One of the new season’s plot points centres on Portia, the beleaguered personal assistant of Tanya McQuoid (played by Jennifer Coolidge). Portia has been brought on holiday only to be ordered to stay out of sight in her hotel room. In real life as on screen, travelling with an entourage of staff is par for the course.
“People travel with PAs, some people travel with their own therapists… whether that be physical or homoeopathic. Some people travel with their own drivers and, obviously, with their nannies. It does go to quite extreme lengths,” says Anderson.
“Lots of wealthy families bring their personal trainers along on holiday – they can be paid €10,000 a month for two hours of work a day,” a source tells me. He spent three years working behind the scenes on holidays for the rich (and sometimes famous).
He’s collected enough anecdotes of diva behaviour to fill a Bombardier Challenger, including being ordered to pay off tourists to abandon their sun loungers to the tune of €2500 (the clients wanted an empty beach), working for an ultra-wealthy businessman who had a study stocked with 10 copies of his own book and nothing else, and one memorable client who wouldn’t swim without multiple bodyguards jumping in with him.
Mike White, The White Lotus’s creator, was bang on the money in selecting Sicily as the set for the second season.

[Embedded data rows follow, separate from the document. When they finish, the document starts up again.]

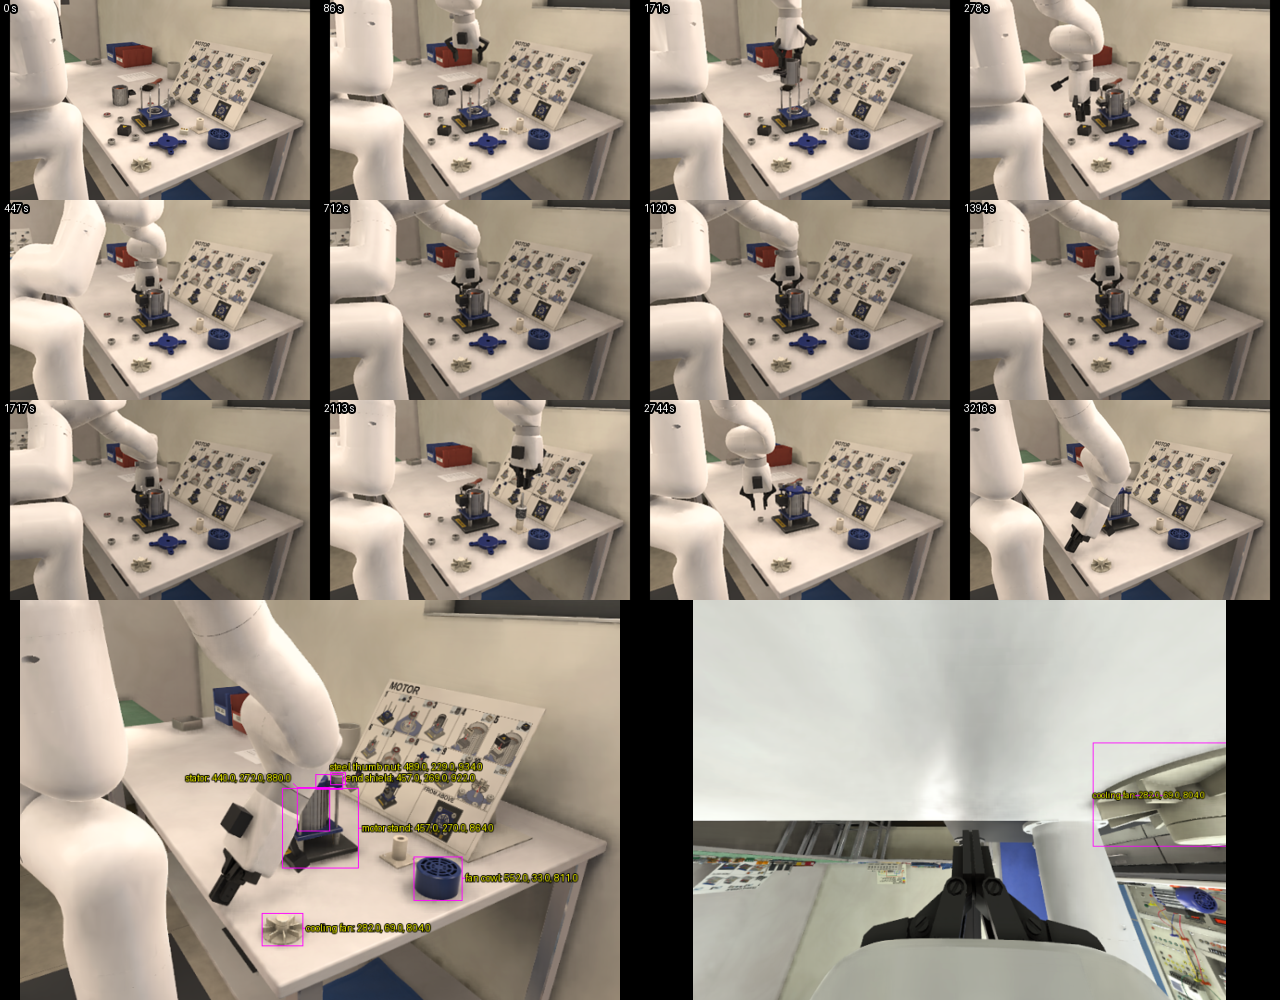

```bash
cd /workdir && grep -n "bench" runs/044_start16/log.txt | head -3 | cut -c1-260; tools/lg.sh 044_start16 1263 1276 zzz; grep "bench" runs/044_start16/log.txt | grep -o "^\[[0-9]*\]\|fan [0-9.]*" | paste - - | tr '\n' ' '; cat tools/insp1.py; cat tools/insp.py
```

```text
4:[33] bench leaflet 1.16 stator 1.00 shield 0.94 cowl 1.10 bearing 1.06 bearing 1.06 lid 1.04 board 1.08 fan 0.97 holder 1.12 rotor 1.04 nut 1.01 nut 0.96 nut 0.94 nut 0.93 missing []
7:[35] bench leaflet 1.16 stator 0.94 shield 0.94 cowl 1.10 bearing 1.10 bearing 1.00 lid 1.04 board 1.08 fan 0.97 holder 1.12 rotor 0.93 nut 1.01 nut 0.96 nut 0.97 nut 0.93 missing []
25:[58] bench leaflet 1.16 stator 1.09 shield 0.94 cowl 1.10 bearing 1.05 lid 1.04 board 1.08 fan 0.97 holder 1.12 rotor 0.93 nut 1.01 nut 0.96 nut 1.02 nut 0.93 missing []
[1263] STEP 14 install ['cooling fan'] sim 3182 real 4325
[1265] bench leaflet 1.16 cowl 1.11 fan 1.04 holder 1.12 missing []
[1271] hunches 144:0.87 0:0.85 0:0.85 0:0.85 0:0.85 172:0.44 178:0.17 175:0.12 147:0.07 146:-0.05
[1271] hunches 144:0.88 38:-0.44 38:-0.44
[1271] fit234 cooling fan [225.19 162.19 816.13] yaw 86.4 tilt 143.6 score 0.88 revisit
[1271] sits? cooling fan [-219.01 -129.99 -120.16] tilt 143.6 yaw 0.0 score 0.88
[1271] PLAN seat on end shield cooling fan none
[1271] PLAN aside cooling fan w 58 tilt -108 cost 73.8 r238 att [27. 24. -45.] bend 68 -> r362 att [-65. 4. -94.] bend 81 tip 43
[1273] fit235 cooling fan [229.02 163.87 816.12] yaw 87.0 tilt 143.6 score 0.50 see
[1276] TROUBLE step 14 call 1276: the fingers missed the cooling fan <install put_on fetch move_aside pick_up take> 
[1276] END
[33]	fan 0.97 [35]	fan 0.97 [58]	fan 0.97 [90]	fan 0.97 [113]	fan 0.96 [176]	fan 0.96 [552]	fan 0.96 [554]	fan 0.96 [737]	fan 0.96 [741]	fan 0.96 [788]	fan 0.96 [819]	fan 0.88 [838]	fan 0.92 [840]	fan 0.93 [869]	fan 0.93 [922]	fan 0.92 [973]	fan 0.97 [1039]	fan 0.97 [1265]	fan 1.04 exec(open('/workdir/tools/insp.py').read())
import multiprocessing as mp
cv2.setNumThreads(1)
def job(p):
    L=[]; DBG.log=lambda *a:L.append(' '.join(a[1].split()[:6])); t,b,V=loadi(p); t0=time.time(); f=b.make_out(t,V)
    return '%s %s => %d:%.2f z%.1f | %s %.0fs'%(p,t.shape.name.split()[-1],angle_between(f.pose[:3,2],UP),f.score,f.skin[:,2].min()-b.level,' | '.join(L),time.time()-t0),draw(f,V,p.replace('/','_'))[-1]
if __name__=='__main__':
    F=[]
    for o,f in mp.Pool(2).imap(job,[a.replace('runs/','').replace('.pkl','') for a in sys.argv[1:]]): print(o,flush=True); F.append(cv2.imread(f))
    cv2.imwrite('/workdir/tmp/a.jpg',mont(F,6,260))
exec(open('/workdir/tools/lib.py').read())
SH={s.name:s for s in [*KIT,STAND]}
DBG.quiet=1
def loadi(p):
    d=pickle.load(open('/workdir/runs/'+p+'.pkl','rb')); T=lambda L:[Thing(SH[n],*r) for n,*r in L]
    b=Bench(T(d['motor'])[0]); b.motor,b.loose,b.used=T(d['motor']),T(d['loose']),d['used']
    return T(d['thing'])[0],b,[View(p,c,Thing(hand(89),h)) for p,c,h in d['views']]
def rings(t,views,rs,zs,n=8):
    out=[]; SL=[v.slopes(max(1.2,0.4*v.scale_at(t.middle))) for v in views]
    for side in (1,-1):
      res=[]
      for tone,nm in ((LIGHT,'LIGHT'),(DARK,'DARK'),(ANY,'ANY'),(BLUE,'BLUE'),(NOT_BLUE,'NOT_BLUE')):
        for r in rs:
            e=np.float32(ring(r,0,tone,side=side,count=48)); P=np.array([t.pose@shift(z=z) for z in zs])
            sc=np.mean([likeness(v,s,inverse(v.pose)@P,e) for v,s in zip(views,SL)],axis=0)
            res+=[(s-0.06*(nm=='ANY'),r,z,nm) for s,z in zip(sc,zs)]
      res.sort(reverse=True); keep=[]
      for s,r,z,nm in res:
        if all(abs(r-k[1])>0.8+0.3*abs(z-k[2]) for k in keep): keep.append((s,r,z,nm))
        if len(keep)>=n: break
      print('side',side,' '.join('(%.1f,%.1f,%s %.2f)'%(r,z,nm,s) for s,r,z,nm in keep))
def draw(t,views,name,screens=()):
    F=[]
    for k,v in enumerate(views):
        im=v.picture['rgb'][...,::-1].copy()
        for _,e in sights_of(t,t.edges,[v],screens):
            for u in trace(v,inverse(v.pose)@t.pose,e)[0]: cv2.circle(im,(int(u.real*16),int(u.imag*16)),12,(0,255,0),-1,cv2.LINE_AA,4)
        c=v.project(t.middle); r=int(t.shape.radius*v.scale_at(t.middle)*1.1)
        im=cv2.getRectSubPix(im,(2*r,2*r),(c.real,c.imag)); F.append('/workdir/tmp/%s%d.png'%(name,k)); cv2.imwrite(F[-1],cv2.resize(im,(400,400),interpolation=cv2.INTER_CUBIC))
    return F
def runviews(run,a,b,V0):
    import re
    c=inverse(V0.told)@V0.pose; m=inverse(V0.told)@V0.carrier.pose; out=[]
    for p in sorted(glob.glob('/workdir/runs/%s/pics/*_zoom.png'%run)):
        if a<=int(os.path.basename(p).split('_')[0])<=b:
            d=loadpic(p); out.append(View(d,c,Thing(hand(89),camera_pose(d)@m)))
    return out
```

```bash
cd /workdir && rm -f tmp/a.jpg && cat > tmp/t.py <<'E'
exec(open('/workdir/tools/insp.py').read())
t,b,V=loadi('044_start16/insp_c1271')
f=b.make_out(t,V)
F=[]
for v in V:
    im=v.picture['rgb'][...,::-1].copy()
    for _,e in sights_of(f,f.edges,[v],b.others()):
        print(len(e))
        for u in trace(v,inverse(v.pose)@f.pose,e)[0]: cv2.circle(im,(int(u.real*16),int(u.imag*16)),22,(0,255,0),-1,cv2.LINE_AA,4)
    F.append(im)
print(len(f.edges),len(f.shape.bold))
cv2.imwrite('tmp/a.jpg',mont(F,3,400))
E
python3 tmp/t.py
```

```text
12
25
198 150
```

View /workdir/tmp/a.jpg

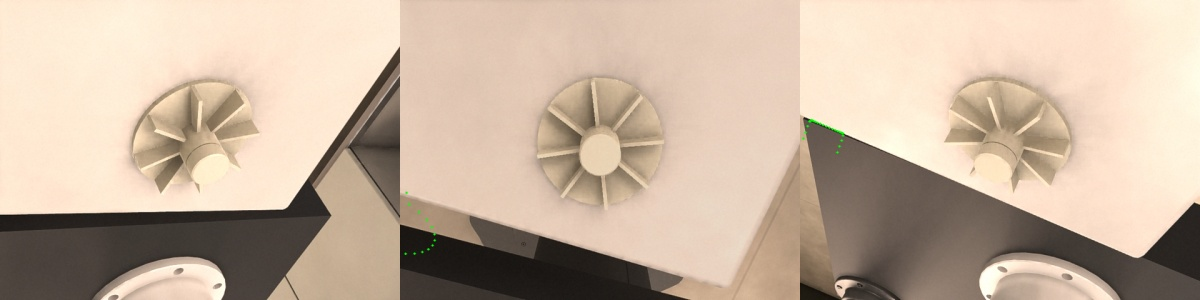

It was filmed at the Sicilian Four Seasons Taormina at San Domenico Palace, where a week’s accommodation starts from £5000 for a room with a sea view – a drop in the ocean for the uber-wealthy.
While Sicily isn’t as popular among Knightsbridge Circle members as the Amalfi Coast and Como (of course), Italy is enjoying another year in the sun as the favoured European destination for wealthy travellers. This summer, it was so busy that “it was really challenging finding landing slots for private jets and accommodation at top hotels”, says Anderson.
White told the New Yorker he wanted to portray how wealth can “inform and pervert our most intimate relationships”, and explore the Faustian bargain of marrying into money. The first series also delves into the class divide between the hotel’s wealthy guests and its native Hawaiian staff.
In contrast, the second probes the gap between “old” and “new money” and the angst that accompanies inter-generational wealth. Cameron Babcock and his wife Daphne (Meghann Fahy) are a masterclass in entitlement, and tensions arise as they holiday with the newly monied Harper and Ethan Spiller (Plaza and Sharpe), who consider themselves more down-to-earth.
The new cast of holidaymakers also includes the Di Grasso family. There is a leery elderly grandfather (played by F. Murray Abraham) who makes comments like, “the women I desire remain young”; a father (Sopranos star Michael Imperioli) who brings young women into the hotel and pays them for sex; and a college-age son who feels he must atone for their sins (Adam DiMarco). “You can’t just buy people off, Dad,” he says.
The White Lotus’s portrayal of the wealthy elite as entitled and morally vacuous is only half the story, Thomas insists. “Of course there’s the odd person who’s like that but, in general, people are polite and appreciative. I think people think if you throw a hissy fit you’re going to get better service, but in reality, it’s the opposite.
“Sometimes people do lose themselves because they’re used to having someone do everything for [them]. You can easily fall into the ridiculous. But the show is amplifying the most extreme cases, which makes for better viewing.”